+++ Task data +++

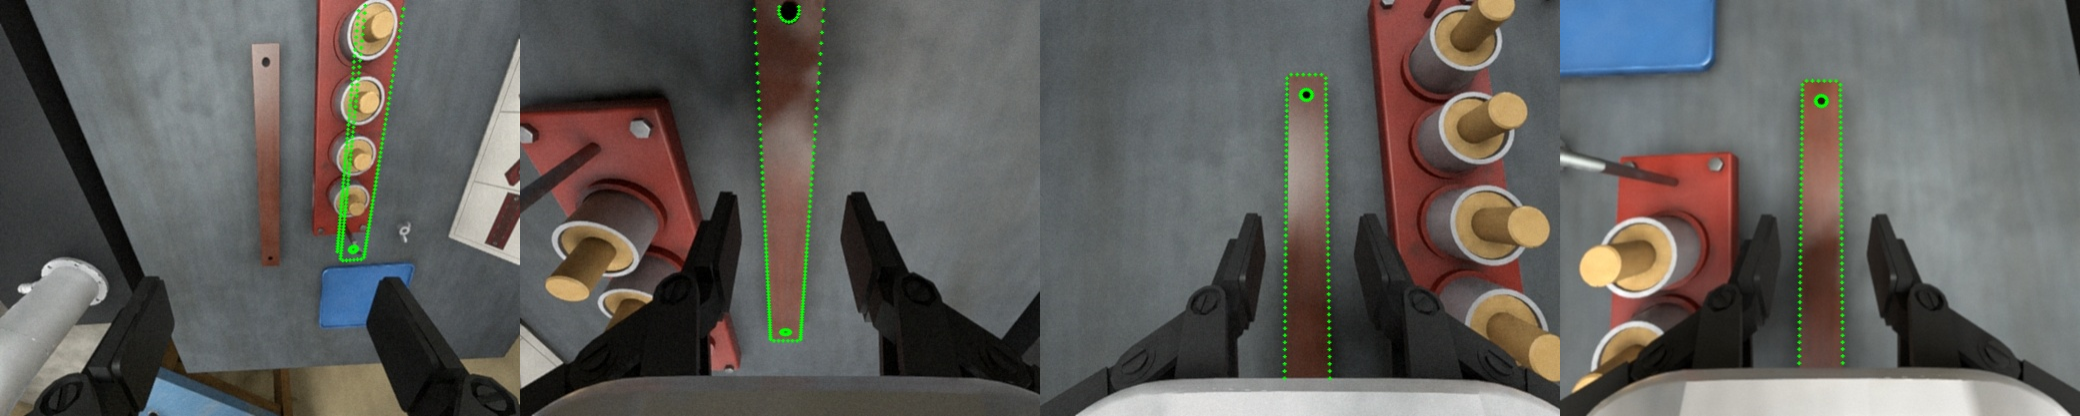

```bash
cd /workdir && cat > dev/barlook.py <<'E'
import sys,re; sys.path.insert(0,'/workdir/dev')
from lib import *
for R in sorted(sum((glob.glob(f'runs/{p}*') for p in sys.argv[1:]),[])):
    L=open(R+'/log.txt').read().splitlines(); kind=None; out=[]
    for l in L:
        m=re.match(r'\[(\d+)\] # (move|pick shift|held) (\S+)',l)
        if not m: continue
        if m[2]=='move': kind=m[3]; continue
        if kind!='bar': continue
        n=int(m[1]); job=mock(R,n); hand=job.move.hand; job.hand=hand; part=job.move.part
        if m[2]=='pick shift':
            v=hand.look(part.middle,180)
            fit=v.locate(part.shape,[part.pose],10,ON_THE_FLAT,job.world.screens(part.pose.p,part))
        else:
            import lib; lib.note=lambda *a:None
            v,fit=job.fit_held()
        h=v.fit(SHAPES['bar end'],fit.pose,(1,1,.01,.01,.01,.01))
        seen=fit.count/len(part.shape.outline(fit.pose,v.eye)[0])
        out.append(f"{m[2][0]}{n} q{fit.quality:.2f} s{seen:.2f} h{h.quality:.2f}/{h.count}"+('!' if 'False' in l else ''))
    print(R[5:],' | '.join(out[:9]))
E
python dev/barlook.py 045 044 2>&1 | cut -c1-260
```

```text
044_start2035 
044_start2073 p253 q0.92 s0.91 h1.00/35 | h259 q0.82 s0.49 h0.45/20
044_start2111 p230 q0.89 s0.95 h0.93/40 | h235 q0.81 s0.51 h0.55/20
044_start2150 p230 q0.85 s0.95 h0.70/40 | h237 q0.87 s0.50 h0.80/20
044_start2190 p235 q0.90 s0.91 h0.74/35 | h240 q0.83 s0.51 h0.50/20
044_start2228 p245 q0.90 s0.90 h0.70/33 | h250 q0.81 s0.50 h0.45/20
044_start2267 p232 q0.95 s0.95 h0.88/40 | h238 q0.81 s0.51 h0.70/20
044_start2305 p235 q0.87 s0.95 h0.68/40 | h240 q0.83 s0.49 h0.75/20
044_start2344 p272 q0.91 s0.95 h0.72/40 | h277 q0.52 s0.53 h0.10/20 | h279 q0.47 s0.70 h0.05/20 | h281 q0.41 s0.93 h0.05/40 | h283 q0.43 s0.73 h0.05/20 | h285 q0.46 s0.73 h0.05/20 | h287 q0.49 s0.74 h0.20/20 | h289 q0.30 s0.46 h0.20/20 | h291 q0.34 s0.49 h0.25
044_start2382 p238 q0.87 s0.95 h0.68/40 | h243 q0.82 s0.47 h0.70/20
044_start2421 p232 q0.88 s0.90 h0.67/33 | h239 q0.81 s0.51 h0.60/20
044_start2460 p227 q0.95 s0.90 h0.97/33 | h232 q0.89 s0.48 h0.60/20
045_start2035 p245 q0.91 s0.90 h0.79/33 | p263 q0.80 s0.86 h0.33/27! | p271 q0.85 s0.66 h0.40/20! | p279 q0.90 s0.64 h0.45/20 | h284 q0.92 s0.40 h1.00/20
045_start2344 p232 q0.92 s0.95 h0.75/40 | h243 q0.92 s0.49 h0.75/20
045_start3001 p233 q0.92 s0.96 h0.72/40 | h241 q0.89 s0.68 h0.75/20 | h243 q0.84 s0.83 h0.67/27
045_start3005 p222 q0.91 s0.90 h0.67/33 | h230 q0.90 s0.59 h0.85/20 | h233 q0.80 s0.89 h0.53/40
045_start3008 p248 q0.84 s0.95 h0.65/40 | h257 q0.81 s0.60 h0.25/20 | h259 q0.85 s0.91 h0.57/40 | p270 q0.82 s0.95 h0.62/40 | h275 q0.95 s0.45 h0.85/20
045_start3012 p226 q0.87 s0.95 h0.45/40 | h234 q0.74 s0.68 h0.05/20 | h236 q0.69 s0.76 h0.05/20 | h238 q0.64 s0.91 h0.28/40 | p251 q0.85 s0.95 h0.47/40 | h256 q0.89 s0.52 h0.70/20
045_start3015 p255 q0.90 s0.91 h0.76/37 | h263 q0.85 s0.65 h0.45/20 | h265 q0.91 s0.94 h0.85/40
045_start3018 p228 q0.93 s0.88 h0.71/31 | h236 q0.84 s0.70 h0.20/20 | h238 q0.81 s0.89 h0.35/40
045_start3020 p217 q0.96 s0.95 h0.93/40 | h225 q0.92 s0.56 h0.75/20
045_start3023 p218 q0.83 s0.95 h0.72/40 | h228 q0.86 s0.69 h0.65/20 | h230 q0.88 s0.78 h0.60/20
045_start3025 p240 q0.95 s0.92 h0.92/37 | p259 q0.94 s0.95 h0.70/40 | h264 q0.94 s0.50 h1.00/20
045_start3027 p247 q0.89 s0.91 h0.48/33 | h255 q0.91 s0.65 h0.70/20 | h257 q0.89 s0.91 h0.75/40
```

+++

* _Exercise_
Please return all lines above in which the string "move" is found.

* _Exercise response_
        m=re.match(r'\[(\d+)\] # (move|pick shift|held) (\S+)',l)
        if m[2]=='move': kind=m[3]; continue
        n=int(m[1]); job=mock(R,n); hand=job.move.hand; job.hand=hand; part=job.move.part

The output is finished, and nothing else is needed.